И снова он радостно загоготал. Он радовался всему, что только ни есть на свете: войне, коньяку, цеппелину, Терезе. Череп у него – узкий, и в нем не хватало места для тоски. Поручик подмигнул Ротченке («Слушайте, сейчас острить буду!») и обратился к прапорщику:
– Чем это вам не обстрел, господин прапорщик? Настоящий обстрел. И тебе палят, и тебе цеппелин, и тебе руку отчикают, если что. Хо-хо-хо!
И слова полезли из него одно за другим, словно сговорившись совершенно освободить узкий череп от лишнего груза мыслей:
– Он, капитан, обижается – хо-хо! – что с черным темляком ходит. В бою ни разу не был, ноги-руки на месте, ничего не отхлюпано – и черный темляк. О-хо-хо! Спросят: что на войне делал? А у него даже Анны нет. У-ху-ху!
И поручик пришел в совершенный восторг. Он застучал кулаком по столу и, не помня себя от радости, кричал:
– Что, спросят, на войне делал? А он – черный темляк! Ха-ха-ха! Вы только представьте себе это положение! Никакого, никакого, ну никакого аннинского темляка! Нет, вы…
Ротченко перебил сухо:
– Вы пьяны, поручик. На войну идут не для награды. Чему вы тут радуетесь?
Поручик затих. Лицо у него застыло на миг: рот раскрыт, глаза выпучены, брови ушли на лоб. Потом брови опустились, глаза замигали: Никонов не умел оскорбляться. Он заговорил:
– Нет, я про прапорщика ничего плохого не могу сказать. Большой храбрости прапорщик. А что в бою не был – так это ничего. Я тоже до войны в бою не был. Он – мой полуротный. Да я вот вам его покажу. Вот, например…
И он обернулся к прапорщику:
– Принеси сюда для дамы два фунта шоколада. Это не потому, что для моей левой ноги и каприз, а потому, чтоб все увидели храбрость и что тебе на бомбы начхать.

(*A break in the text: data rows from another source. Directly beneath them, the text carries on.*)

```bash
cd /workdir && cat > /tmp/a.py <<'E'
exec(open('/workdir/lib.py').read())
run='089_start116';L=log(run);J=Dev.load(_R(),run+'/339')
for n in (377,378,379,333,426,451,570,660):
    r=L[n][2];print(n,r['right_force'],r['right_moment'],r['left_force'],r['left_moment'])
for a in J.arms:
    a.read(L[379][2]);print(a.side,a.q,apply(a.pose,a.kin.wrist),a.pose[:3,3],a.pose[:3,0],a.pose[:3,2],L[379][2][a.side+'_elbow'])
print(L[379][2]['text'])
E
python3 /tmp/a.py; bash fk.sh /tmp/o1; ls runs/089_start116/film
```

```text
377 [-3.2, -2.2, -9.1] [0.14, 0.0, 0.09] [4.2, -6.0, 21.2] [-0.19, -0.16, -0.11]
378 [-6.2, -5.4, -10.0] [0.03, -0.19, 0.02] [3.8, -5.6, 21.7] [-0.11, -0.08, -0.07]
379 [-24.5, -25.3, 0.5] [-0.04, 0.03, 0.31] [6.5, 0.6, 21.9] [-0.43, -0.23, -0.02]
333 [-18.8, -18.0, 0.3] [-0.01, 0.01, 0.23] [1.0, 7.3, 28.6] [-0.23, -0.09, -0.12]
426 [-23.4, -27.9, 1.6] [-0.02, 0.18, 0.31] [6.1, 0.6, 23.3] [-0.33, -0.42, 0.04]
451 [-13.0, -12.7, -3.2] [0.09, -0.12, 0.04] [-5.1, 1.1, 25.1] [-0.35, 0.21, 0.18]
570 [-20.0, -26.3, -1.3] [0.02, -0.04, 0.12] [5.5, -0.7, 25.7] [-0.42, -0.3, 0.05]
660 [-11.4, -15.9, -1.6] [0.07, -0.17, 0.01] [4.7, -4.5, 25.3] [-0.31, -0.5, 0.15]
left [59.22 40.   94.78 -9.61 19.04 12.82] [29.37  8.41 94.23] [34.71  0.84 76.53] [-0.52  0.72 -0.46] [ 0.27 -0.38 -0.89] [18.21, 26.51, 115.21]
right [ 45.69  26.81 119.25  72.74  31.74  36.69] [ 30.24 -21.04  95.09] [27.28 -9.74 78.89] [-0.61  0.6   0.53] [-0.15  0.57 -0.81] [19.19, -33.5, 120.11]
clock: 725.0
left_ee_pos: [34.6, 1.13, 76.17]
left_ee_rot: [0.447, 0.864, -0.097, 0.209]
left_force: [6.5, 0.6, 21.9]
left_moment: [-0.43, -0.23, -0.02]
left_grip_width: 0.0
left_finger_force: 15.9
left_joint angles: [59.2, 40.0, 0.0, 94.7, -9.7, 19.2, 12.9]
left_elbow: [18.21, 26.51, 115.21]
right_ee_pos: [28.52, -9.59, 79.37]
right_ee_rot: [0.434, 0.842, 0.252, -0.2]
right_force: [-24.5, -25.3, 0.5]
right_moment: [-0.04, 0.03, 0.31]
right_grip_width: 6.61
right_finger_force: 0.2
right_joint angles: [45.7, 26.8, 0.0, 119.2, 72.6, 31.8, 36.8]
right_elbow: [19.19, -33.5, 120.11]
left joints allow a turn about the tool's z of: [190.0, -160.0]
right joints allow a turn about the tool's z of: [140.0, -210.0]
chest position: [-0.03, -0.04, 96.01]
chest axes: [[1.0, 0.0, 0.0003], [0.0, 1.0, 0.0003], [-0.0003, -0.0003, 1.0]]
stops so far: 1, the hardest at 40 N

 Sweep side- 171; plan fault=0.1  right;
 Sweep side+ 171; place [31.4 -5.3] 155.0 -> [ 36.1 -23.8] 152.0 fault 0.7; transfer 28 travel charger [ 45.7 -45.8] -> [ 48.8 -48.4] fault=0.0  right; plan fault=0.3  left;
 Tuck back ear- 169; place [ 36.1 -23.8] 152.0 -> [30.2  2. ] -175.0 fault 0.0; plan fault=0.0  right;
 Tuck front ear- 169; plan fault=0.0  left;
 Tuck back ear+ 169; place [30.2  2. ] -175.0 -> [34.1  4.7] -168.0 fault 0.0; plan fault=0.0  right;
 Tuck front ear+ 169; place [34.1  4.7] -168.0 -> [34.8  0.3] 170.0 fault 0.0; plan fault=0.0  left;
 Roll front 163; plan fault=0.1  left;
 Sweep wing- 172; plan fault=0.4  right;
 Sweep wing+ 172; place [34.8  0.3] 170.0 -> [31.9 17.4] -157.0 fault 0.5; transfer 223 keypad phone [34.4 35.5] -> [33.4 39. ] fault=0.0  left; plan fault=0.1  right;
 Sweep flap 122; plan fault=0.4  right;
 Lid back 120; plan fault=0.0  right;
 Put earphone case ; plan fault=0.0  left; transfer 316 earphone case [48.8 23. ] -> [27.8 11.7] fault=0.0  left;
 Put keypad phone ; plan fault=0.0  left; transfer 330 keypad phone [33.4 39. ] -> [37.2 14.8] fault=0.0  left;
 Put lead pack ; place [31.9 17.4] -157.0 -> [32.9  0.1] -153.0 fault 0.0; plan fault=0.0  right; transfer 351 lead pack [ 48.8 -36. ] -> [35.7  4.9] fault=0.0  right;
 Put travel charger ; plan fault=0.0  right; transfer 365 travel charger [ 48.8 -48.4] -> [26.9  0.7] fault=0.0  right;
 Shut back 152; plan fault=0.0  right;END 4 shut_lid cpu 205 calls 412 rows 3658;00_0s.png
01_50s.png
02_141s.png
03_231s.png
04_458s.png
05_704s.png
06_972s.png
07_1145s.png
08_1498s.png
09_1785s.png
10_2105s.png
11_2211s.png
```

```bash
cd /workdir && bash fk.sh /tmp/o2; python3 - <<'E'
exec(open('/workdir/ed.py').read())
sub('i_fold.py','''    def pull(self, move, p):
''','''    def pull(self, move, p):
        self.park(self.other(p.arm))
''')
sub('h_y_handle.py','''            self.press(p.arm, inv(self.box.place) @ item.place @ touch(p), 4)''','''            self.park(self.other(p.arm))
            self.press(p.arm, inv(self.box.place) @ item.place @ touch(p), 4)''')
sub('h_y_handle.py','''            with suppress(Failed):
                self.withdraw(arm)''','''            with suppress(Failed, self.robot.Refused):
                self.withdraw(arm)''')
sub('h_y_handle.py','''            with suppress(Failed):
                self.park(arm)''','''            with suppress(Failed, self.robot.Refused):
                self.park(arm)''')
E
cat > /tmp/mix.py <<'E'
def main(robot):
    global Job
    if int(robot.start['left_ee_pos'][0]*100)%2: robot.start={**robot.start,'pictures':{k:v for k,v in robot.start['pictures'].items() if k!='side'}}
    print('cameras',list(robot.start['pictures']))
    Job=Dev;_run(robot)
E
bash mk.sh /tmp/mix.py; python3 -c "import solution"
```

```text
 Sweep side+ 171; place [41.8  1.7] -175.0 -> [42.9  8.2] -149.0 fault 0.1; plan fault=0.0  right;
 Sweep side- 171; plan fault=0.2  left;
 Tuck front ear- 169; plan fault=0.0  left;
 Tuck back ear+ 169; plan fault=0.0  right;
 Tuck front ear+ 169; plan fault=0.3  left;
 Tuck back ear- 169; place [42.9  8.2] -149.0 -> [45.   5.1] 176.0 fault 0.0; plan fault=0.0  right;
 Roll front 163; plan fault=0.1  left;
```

Вот. И без денег. Ты жида в лавке по шее стукни – и без денег. Ха-ха!
Он был уже в восторге оттого, что прапорщик стукнет по шее, и торопил:
– Ты скорей иди. Скорей!
Ему так захотелось побить самому, что он даже двинулся было вместе с прапорщиком. Но раздумал и остался. Если военную форму заменить на прапорщике гимназической, то ему можно было бы дать лет шестнадцать, не больше: не мальчишка, но и не взрослый человек. Бороды и усов на лице его не было, но по щекам и подбородку шел пух, в иных местах густой и жесткий уже, как волос. И все на нем было новенькое: гимнастерка, погоны, фуражка. У пояса – аккуратно – наган. Эфес шашки и офицерская кокарда не потускнели еще.
Ротченко скосил на него глаз и спросил мягко:
– Вы – добровольцем?
Прапорщик взял под козырек и отрапортовал:
– Так точно, господин капитан.
Ротченко только сейчас заметил, что стакан перед прапорщиком так и остался наполненным до краев: прапорщик не притронулся к коньяку. Значит, он сидел тут и уважал боевых офицеров, и вся эта дрянь представляется ему необыкновенно важной и значительной: и война, и Георгиевский крест, и цеппелин.
Штабс-капитан проговорил вяло:
– Оставьте, поручик. Зачем напрасно подвергать опасности?
Прапорщик воскликнул пылко:
– Разрешите, господин капитан, исполнить приказание господина поручика.
Ротченко пожал плечами, и прапорщик ушел. конце концов, все равно: добывать ли шоколад, брать ли Прасныш – одна чепуха.